Quella era una zona industriale abbandonata: il posto ideale per nascondere una bambina e coprire le grida.
Arrivai davanti al posto e alzai gli occhi sull'insegna che diceva proprio "Dall'Angelo Custode".
La serranda del garage era a metà, e immaginai che l'avesse lasciata lì come una sorta di invito ad entrare. E così feci.
Feci qualche passo e mi guardai intorno: nella penombra notai che il posto era pieno di macchinari. Sembrava essere un vecchio magazzino dove a suo tempo veniva prodotto materiale di sicurezza alla persona: impalcature, pedane, ponteggi e capii il perché del nome.

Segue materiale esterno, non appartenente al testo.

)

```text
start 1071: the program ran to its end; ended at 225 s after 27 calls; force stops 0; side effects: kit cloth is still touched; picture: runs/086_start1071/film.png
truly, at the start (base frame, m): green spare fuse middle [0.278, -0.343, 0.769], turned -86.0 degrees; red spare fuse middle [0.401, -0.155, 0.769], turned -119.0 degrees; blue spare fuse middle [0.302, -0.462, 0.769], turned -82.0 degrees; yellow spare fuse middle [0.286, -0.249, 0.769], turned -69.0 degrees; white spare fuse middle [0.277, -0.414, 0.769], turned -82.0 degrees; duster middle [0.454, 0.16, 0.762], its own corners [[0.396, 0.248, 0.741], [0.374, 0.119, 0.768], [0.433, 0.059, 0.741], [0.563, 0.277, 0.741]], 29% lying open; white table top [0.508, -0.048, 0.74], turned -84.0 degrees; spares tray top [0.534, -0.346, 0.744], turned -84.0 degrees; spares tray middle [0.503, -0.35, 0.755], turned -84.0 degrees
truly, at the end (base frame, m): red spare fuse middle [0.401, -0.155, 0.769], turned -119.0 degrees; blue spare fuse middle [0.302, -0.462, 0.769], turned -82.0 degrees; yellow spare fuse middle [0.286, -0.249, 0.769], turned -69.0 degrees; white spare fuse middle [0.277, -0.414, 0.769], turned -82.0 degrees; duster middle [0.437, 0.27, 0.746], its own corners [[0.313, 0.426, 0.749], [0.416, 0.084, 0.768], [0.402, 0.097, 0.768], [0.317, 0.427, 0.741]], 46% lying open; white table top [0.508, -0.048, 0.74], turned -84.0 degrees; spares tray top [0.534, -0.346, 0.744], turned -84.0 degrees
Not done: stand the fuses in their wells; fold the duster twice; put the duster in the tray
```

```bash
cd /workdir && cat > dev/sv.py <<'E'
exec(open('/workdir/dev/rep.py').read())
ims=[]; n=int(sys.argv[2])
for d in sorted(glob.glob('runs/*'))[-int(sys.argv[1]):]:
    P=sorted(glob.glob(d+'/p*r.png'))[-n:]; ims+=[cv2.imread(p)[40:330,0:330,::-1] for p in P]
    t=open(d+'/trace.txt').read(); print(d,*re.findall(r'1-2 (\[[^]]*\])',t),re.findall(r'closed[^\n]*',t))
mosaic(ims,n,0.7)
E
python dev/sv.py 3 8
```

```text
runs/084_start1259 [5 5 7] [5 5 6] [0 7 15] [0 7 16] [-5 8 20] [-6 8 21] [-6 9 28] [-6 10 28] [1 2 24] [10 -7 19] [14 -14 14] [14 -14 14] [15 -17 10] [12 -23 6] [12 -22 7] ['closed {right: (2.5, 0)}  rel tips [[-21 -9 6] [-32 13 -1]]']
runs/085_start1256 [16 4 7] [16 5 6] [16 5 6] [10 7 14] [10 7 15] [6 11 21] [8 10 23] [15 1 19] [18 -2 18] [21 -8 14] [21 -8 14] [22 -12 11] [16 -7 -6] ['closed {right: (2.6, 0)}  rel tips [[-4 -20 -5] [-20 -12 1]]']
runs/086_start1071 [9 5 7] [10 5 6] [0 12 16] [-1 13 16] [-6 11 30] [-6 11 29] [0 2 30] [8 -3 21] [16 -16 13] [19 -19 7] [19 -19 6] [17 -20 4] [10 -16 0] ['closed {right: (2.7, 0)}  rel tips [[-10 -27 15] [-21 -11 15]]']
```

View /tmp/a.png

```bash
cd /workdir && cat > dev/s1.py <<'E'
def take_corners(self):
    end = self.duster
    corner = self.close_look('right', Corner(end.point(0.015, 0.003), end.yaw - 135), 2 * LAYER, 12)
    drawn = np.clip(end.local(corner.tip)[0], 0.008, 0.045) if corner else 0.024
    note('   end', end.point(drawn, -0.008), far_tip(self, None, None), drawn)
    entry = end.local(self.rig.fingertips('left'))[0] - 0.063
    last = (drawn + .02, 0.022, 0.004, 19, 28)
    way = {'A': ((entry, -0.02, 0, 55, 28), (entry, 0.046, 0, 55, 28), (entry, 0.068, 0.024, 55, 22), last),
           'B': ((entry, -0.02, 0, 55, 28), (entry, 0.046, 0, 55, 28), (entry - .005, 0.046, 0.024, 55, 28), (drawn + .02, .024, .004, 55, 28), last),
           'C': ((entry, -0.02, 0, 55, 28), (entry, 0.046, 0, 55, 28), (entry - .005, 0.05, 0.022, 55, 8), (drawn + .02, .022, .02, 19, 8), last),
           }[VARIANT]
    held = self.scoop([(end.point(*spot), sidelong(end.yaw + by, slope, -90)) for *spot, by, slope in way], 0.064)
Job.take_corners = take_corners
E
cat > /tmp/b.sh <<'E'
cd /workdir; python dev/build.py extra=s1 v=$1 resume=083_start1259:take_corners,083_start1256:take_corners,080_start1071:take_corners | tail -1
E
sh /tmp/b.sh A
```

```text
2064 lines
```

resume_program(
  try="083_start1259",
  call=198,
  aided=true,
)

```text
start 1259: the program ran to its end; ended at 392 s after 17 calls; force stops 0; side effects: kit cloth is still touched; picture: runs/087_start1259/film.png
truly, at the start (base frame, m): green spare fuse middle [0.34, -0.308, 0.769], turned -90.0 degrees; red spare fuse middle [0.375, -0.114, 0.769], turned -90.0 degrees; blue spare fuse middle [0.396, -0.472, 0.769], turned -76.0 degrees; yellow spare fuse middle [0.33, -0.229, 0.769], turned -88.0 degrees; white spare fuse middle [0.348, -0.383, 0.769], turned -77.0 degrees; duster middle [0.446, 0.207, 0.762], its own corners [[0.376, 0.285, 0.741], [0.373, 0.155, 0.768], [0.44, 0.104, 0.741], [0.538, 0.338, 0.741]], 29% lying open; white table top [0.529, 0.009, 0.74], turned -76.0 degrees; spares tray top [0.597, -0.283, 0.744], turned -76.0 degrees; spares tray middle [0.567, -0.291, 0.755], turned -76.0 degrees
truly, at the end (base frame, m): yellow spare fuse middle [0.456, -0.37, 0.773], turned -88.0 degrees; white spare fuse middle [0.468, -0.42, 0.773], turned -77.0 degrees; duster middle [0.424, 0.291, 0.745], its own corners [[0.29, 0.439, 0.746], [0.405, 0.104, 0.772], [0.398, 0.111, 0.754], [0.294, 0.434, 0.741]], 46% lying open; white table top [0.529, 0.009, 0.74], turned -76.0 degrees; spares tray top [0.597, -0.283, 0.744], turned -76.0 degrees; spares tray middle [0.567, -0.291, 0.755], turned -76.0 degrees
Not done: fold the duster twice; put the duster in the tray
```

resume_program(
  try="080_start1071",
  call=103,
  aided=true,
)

Stavo esplorando il posto quando sentii un rumore. Tesi l'orecchio e lo risentii.
Immediatamente capii che c'era qualcuno in quello stanzone con me. Distinsi un'ombra, alzai l'arma e gliela puntai contro.
"Ah ah ah ah!", mi disse come un rimprovero. "Non così in fretta."
"Lascia andare la bambina", lo intimai io. "Adesso."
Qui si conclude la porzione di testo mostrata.